2. Akibat hukum dari PT. PMA yang meggunakan perjanjian nominee saham adalah PT.PMA tersebut tetap sah dan mempunyai kekuatan hukum, karena syarat-syarat normatif dalam pendirian PT. PMA terpenuhi, meskipun

perjanjian nominee saham yang dibuat oleh para pihak dinyatakan batal demi hukum.

5.2 Saran

Penelitian ini sebagaimana diharapkan, yaitu dapat bermanfaat baik secara teoritis maupun praktis. Secara praktis yang merupakan kristialisasi dari isi penelitian ini adalah untuk memberikan sumbangan pemikiran yakni :

1. Bagi para investor terutama investor asing sebelum berinvestasi di Indonesia sebaiknya memahami peraturan perundang – undangan yang ada supaya dalam berinvestasi mendapatkan kepastian hukum. Bagi masyarakat yang ditunjuk sebagai nominee supaya hati – hati dan sebaiknya menanyakan segala sesuatu yang akan dilakukan oleh beneficiary berkaitan dengan pengelolaan perusahaan. Bagi pembuat undang – undang dan pemerintah agar dalam UUPT diatur jelas dan tegas pelarangan nominee saham dengan membuat perjanjian nominee saham seperti dalam UUPM. Praktek nominee saham akan menjadi lebih efisien apabila diperbolehkan pelaksanaanya, namun diperlukan batasan - batasan dan sanksi yang tegas serta perubahan konsep kepemilikan saham dalam UUPT. Dimana konsep kepemilikan saham dalam UUPT saat ini dominium plenum menjadi dapat dibagi antara kepemilikan manfaat dan kepemilikan terdaftar. Namun demikian tetap dengan pembatasan – pembatasan dan sanksi yang tegas, serta perlu adanya pengawasan terhadap praktek nominee saham dari Departemen Hukum dan Hak Asasi Manusia dengan mendaftarkan perjanjian nominee saham.
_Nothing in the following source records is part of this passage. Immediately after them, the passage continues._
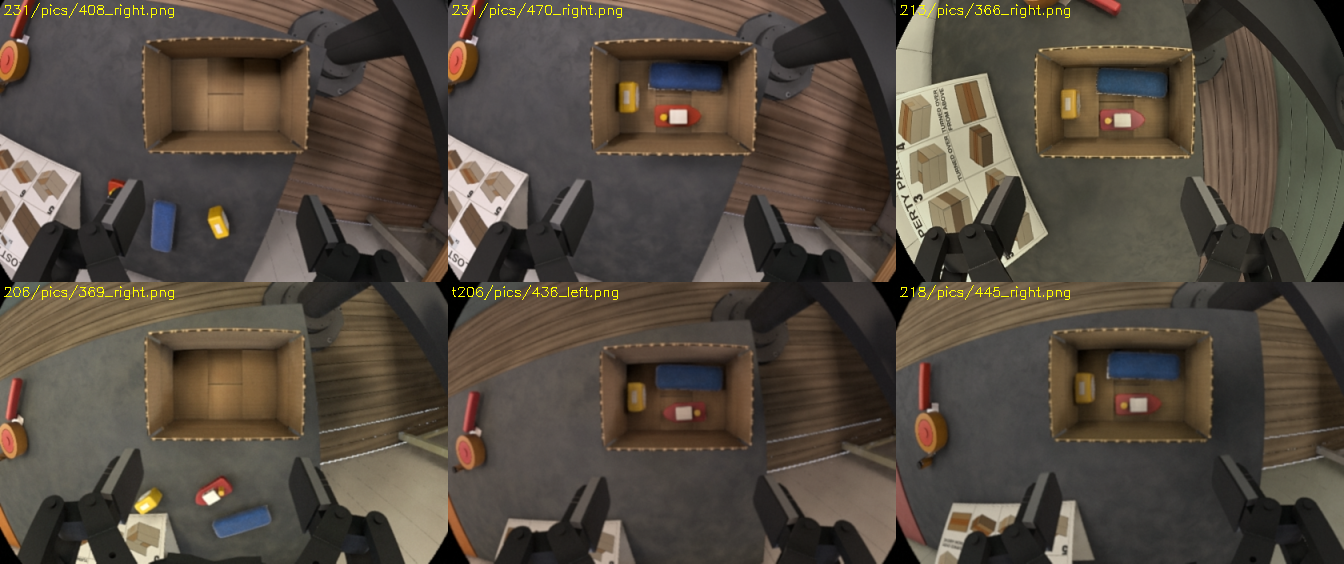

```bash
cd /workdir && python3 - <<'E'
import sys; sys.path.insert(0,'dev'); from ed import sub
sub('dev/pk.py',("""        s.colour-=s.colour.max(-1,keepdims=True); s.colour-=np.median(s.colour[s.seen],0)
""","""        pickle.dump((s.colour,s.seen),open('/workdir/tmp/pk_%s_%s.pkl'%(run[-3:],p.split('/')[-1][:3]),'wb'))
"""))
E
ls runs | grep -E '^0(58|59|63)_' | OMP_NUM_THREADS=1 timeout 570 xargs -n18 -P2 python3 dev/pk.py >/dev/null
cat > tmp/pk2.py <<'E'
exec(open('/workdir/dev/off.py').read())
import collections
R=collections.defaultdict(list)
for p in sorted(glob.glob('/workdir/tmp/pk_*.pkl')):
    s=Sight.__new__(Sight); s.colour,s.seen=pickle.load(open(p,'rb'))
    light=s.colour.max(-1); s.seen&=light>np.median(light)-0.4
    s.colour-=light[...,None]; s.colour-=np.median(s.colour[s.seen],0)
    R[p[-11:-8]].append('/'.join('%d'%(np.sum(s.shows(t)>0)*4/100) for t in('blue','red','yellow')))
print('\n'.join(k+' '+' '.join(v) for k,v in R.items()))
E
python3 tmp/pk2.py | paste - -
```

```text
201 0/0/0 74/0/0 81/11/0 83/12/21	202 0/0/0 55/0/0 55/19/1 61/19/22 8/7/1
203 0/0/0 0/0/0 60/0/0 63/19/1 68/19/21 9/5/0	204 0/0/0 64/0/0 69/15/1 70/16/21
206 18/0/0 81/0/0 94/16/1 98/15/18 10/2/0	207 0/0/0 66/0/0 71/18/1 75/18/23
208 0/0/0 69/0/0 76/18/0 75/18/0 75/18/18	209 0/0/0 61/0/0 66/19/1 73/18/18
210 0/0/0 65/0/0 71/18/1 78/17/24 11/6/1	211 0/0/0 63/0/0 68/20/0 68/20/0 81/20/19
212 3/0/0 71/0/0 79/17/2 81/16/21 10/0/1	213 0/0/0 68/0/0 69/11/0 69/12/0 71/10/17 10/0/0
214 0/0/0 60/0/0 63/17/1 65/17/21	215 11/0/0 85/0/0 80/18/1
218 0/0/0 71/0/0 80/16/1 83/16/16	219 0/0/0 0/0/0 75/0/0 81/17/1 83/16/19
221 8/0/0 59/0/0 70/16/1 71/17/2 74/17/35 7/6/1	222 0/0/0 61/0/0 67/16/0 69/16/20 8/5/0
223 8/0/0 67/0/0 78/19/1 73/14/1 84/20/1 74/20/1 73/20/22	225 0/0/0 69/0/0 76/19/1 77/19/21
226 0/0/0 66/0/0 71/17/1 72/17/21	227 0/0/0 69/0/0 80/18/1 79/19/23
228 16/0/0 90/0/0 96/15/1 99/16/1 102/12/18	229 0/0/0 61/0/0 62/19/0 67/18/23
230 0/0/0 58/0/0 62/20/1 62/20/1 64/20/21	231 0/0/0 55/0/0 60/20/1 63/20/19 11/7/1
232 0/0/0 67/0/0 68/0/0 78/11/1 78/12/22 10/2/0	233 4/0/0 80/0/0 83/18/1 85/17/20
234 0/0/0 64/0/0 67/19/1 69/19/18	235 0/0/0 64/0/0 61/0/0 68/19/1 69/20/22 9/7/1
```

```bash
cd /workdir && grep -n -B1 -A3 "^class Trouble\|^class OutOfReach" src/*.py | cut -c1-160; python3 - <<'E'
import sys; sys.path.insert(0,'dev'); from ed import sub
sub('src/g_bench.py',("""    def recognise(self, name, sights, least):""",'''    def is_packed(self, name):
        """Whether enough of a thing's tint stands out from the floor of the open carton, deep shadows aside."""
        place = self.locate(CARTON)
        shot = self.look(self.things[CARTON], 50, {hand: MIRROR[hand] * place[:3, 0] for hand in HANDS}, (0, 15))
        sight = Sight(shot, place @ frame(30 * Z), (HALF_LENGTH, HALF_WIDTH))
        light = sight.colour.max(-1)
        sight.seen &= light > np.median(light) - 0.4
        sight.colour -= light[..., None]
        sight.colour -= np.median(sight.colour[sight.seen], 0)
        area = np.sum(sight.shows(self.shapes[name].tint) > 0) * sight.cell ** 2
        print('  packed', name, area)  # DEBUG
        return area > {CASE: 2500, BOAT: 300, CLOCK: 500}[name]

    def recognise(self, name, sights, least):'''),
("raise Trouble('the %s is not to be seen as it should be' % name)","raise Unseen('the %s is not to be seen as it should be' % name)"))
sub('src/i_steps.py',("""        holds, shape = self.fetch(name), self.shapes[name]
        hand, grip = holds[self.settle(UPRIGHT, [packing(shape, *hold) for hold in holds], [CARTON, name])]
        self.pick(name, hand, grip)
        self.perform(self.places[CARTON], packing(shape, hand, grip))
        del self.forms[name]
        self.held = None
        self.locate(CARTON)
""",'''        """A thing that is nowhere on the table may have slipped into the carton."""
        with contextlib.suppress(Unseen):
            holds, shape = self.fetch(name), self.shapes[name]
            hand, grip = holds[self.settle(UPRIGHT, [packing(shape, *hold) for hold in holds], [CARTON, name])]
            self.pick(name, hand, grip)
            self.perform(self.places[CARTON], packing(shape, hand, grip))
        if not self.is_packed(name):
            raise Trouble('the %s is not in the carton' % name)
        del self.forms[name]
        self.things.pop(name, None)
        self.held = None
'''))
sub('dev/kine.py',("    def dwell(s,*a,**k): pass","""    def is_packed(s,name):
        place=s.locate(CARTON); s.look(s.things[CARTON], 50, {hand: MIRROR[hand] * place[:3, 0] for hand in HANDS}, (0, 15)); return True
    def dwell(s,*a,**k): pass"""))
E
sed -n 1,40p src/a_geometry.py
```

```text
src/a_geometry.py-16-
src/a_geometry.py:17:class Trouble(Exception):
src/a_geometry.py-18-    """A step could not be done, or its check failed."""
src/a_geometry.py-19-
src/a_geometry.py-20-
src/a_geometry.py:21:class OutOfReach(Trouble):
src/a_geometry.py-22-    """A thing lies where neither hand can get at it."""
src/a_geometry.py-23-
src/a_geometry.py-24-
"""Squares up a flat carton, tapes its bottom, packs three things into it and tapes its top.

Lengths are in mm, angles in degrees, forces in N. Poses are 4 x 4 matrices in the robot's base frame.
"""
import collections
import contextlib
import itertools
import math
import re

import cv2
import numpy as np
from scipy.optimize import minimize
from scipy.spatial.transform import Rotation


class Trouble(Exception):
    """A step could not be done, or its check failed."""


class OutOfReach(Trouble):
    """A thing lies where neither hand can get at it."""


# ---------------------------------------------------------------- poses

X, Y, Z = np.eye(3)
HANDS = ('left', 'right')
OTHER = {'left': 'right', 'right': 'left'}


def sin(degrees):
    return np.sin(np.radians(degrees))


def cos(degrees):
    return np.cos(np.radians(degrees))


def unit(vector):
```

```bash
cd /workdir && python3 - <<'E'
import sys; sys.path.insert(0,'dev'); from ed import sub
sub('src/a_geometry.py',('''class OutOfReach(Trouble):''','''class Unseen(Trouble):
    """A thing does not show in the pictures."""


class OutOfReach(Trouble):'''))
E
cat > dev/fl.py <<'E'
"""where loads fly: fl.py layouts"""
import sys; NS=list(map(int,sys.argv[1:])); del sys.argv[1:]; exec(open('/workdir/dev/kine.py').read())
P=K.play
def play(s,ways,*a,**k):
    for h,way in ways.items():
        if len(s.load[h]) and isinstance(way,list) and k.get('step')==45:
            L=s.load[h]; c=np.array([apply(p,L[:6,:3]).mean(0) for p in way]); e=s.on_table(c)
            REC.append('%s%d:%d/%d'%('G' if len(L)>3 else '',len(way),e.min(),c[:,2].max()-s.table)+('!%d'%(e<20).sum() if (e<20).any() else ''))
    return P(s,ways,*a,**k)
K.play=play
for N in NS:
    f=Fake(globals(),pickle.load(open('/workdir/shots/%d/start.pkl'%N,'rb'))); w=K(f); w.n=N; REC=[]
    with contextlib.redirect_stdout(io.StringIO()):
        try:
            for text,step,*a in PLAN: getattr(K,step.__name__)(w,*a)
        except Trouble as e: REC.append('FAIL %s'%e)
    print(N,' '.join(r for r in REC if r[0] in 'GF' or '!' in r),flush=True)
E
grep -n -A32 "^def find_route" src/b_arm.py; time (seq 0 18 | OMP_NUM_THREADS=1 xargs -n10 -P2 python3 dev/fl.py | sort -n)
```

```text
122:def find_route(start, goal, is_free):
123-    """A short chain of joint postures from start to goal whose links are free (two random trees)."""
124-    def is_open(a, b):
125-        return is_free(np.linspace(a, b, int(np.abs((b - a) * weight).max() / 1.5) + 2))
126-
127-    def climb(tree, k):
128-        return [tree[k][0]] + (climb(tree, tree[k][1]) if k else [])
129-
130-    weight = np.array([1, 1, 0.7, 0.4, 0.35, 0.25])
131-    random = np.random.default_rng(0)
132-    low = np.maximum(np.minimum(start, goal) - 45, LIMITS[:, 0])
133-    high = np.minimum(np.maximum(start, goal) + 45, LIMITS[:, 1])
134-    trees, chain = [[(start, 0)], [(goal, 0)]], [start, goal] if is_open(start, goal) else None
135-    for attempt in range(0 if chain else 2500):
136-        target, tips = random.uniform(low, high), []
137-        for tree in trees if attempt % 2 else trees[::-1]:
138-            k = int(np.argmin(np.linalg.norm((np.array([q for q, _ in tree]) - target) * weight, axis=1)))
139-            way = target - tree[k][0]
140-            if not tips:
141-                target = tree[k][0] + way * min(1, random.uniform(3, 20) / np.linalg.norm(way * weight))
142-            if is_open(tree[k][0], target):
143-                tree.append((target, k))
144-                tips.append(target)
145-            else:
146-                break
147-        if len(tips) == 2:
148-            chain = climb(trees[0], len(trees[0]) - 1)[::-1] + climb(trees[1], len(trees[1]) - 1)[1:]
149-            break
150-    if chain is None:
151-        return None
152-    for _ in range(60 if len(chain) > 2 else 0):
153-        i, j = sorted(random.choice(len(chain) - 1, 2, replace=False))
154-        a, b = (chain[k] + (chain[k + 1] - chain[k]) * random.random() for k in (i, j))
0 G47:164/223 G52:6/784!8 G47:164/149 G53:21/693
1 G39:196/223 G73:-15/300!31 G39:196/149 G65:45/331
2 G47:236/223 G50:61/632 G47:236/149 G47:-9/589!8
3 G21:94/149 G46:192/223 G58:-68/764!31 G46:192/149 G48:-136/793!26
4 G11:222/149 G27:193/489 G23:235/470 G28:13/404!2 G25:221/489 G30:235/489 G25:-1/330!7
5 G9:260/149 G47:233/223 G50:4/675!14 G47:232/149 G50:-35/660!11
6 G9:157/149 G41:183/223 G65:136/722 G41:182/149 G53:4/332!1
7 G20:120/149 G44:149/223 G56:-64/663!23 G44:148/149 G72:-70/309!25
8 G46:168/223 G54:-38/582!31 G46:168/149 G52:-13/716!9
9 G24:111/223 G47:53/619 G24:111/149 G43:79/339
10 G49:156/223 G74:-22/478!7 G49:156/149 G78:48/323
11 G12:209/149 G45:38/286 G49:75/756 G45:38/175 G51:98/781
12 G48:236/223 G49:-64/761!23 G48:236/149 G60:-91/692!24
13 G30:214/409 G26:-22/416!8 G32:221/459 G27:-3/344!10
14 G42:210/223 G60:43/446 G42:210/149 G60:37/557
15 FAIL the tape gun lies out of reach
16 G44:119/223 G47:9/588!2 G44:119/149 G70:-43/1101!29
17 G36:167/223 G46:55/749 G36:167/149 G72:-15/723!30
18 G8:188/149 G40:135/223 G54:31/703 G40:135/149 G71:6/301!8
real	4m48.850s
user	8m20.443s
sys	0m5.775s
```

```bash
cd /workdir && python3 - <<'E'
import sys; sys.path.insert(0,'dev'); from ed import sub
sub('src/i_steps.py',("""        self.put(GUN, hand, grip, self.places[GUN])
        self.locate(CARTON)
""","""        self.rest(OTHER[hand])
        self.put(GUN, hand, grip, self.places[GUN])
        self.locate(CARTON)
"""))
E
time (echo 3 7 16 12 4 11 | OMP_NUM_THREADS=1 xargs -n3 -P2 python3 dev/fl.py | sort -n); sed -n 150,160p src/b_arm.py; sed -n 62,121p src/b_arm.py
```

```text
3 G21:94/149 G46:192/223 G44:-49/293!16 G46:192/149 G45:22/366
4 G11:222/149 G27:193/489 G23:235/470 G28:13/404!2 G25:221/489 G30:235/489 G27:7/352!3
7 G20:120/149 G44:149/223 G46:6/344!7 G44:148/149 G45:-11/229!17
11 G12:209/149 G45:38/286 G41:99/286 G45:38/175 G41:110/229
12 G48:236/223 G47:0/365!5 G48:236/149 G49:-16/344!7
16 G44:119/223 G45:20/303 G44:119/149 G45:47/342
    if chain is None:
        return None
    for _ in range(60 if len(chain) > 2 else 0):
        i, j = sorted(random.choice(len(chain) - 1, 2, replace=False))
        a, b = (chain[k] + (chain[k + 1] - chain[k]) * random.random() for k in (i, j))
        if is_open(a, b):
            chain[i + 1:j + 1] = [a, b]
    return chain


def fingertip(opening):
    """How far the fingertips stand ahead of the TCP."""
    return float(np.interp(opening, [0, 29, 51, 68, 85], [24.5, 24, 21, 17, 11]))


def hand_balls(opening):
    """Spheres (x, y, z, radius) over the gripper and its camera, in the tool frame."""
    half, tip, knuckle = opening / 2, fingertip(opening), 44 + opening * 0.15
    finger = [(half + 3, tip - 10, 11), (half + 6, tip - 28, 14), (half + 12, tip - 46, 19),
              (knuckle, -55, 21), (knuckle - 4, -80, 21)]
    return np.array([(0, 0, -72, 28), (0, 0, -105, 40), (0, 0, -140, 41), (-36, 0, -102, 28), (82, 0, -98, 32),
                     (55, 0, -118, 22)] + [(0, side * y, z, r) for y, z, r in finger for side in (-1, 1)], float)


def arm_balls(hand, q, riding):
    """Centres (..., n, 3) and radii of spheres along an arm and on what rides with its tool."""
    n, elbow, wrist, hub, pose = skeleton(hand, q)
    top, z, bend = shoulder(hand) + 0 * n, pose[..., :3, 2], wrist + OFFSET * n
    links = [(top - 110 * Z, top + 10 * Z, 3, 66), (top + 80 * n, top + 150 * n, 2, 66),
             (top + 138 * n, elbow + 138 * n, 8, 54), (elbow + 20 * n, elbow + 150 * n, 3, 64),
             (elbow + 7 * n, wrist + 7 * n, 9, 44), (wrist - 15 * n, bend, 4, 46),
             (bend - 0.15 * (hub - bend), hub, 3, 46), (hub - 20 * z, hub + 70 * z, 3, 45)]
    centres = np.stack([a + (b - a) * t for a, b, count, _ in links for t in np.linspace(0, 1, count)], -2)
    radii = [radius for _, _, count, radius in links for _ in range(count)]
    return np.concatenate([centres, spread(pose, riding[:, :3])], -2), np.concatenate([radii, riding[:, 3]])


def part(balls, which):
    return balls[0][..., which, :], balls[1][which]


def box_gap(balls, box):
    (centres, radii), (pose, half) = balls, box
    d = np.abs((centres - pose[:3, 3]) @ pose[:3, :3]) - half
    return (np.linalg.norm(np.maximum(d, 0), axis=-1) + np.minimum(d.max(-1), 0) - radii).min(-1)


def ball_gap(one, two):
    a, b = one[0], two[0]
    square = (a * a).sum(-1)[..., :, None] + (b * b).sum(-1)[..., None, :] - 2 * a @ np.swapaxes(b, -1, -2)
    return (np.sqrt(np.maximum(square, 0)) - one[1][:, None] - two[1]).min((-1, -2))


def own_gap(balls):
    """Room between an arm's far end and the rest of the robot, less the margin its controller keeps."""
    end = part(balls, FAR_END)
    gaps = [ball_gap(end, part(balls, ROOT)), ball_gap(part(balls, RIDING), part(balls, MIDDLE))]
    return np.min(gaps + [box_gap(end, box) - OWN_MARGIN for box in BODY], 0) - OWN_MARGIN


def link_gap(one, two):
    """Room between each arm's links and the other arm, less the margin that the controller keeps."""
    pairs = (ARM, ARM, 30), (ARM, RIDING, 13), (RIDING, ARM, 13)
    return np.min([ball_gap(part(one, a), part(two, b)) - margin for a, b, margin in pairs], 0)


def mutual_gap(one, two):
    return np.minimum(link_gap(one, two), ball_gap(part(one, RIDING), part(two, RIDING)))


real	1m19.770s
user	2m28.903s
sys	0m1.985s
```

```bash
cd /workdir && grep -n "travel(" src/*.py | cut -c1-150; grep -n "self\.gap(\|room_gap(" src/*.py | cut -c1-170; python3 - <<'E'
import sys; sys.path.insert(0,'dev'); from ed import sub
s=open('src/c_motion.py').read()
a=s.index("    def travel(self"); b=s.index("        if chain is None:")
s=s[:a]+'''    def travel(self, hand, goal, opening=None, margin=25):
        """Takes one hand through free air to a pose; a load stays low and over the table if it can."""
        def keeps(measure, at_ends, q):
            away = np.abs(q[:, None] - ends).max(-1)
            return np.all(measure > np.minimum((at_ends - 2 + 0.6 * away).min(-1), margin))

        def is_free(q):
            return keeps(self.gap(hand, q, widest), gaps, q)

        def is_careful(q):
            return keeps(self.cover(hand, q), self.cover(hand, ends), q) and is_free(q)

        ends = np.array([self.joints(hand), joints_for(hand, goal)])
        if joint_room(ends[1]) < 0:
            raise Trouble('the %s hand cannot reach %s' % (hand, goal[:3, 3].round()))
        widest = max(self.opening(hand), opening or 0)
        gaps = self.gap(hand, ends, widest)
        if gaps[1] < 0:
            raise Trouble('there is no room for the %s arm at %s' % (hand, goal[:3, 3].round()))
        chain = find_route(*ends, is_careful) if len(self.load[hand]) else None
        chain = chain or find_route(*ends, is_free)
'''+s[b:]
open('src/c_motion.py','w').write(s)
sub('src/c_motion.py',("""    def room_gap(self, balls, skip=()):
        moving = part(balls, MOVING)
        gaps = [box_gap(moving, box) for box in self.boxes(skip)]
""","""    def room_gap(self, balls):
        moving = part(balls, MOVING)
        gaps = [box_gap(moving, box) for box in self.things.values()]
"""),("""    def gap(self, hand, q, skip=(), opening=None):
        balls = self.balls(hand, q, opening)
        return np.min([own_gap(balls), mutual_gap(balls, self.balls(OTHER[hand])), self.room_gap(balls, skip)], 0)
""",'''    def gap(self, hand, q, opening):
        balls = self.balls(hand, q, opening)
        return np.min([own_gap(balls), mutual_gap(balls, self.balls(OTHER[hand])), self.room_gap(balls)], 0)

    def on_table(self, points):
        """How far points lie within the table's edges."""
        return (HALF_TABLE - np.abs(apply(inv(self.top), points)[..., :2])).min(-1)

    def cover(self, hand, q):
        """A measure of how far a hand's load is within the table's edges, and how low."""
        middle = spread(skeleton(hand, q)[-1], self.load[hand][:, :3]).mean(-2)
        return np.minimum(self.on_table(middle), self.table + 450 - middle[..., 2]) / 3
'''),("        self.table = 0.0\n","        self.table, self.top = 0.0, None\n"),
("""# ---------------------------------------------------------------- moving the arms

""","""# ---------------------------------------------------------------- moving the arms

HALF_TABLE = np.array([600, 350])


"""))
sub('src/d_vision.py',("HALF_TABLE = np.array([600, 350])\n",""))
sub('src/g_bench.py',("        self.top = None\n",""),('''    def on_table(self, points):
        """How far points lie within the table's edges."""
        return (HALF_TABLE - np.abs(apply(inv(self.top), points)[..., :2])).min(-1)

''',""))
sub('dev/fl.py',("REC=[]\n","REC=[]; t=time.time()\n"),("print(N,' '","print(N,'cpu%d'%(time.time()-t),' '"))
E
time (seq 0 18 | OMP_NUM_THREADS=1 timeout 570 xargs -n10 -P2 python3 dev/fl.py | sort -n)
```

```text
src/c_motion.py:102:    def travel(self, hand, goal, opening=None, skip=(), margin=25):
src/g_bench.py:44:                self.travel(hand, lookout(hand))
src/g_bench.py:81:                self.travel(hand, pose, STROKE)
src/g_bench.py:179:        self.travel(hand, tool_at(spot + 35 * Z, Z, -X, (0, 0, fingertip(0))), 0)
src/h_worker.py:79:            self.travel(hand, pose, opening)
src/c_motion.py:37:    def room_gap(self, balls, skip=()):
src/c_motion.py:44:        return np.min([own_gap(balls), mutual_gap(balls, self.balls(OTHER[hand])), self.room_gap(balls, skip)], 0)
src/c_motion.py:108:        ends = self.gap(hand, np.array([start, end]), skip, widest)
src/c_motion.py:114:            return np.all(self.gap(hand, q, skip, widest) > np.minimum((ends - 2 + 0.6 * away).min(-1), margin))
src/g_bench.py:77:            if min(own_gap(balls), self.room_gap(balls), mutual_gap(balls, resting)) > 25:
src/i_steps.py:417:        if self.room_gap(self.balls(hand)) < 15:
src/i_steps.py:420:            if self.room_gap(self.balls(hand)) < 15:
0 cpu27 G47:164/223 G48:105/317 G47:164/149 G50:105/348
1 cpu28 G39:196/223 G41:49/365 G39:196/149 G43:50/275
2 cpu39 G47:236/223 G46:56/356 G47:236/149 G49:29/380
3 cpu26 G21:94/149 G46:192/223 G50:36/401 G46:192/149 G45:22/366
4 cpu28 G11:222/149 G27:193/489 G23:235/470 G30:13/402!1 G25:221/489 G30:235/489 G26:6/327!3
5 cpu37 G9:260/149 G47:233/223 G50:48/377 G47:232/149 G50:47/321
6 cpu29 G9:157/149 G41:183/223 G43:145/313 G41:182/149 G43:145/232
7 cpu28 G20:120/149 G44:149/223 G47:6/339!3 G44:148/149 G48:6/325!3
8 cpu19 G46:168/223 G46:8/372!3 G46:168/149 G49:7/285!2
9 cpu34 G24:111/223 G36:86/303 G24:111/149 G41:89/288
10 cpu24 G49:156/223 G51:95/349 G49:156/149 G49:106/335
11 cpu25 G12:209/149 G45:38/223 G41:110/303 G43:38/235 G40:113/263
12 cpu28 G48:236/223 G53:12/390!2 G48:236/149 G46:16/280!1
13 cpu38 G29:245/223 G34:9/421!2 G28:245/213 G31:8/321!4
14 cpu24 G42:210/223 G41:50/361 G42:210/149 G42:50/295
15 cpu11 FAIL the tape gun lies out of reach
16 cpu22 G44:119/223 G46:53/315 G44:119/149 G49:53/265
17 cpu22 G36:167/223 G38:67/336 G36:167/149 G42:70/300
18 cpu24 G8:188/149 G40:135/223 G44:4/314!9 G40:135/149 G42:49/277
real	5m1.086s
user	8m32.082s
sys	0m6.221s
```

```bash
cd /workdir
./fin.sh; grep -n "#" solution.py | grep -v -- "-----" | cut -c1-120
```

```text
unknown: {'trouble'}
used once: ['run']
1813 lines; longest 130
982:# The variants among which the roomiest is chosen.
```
2. Bagi penegak hukum seperti notaris dan konsultant hukum agar memberikan penyuluhan hukum sebelum membuat akta yang dikehendaki oleh para pihak, karena terjadinya perjanjian nominee dibuat oleh notaris atau konsultant hukum dan tidak ada alasan dibuat perjanjian tersebut karena tidak mengetahui undang - undangnya.